13 mai 2025 | tiré de Jacobin | Photo : Danielle Smith, première ministre de l’Alberta et cheffe du Parti conservateur uni (PCU), lors d’une conférence de presse à l’Assemblée législative de l’Alberta, le 6 mai 2025, à Edmonton. (Artur Widak / NurPhoto via Getty Images)
https://jacobin.com/2025/05/canada-alberta-maga-secessionists-smith

Moins de vingt-quatre heures après la victoire électorale du premier ministre libéral Mark Carney, Danielle Smith, première ministre de l’Alberta, a exprimé son mécontentement. Moins d’une semaine plus tard, elle dévoilait un plan visant à organiser un référendum sur la séparation de l’Alberta du reste du Canada.

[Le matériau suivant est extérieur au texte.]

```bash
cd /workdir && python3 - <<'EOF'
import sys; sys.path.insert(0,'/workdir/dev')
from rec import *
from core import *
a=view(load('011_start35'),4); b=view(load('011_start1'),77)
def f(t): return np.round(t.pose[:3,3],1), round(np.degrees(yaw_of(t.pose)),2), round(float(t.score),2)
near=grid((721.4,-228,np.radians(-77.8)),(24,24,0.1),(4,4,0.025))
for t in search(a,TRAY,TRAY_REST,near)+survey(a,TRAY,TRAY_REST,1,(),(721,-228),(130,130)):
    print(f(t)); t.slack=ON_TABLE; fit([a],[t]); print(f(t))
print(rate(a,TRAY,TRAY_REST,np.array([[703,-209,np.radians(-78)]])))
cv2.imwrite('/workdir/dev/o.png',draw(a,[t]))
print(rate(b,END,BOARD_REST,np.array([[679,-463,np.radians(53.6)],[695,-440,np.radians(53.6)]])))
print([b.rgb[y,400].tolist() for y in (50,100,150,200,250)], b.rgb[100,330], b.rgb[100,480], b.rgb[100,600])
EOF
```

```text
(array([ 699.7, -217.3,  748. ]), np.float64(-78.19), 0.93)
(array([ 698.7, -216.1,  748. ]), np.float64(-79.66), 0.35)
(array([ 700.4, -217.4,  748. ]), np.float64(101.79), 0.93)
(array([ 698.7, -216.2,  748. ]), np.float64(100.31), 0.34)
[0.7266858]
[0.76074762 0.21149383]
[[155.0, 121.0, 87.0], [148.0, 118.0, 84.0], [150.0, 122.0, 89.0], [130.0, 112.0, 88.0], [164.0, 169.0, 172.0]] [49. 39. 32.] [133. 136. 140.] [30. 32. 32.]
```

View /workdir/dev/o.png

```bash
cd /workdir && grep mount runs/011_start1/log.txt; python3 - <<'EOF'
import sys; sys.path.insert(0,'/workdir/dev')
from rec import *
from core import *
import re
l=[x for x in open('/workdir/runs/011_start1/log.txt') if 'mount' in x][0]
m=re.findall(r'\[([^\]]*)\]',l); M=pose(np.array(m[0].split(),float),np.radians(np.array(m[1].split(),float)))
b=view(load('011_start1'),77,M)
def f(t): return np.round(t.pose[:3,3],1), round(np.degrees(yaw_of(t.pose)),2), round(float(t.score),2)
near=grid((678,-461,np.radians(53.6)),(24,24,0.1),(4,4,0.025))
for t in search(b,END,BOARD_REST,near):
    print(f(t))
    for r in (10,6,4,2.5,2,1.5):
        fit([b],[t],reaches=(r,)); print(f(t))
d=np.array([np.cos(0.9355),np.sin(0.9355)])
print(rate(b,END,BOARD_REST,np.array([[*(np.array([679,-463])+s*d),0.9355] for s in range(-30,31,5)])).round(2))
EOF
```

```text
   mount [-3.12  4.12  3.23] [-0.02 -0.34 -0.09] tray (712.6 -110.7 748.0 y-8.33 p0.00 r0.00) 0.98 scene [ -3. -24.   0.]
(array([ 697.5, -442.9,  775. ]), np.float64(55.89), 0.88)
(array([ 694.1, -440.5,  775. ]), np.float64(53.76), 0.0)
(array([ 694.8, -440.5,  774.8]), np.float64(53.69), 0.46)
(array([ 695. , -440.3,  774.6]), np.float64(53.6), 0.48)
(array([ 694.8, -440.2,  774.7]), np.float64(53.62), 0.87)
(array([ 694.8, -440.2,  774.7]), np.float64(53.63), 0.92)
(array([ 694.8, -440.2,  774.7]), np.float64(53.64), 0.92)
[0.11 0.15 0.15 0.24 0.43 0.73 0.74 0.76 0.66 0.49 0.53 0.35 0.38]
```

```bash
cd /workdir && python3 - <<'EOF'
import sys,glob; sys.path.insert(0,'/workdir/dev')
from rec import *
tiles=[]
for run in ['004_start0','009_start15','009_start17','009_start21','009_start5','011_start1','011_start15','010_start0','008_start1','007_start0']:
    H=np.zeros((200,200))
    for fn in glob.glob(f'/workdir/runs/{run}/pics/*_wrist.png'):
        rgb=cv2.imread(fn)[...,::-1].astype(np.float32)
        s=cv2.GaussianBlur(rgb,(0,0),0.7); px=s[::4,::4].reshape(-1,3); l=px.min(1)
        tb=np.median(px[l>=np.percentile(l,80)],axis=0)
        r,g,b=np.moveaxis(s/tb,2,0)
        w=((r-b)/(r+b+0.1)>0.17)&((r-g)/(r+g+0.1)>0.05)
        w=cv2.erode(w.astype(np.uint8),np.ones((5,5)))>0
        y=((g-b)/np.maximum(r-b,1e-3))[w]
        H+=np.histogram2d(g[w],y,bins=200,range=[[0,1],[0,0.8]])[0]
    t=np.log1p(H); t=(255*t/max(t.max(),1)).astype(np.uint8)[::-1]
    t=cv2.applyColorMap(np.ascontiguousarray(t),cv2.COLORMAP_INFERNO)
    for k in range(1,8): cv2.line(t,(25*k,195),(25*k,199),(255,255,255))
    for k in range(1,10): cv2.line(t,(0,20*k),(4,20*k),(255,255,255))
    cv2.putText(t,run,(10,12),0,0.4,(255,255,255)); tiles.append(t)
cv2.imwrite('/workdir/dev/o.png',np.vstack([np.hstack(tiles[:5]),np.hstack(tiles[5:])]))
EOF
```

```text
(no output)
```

Pour les observateurs américains, cette tournure peut sembler étrange. Après tout, la victoire de Carney a été attribuée, à juste titre, à une montée du patriotisme canadien. Les électeurs canadiens, inquiets des tarifs douaniers imposés par Donald Trump et de ses menaces de transformer le Canada en « 51ᵉ État », ont en majorité choisi Carney pour « tenir tête au tyran ».

Mais en pleine vague pro-Canada, Danielle Smith et son gouvernement du PCU ont fait cavalier seul. Pour eux, le nouveau premier ministre et son gouvernement à Ottawa représenteraient une menace plus grande pour l’Alberta que l’administration Trump à Washington.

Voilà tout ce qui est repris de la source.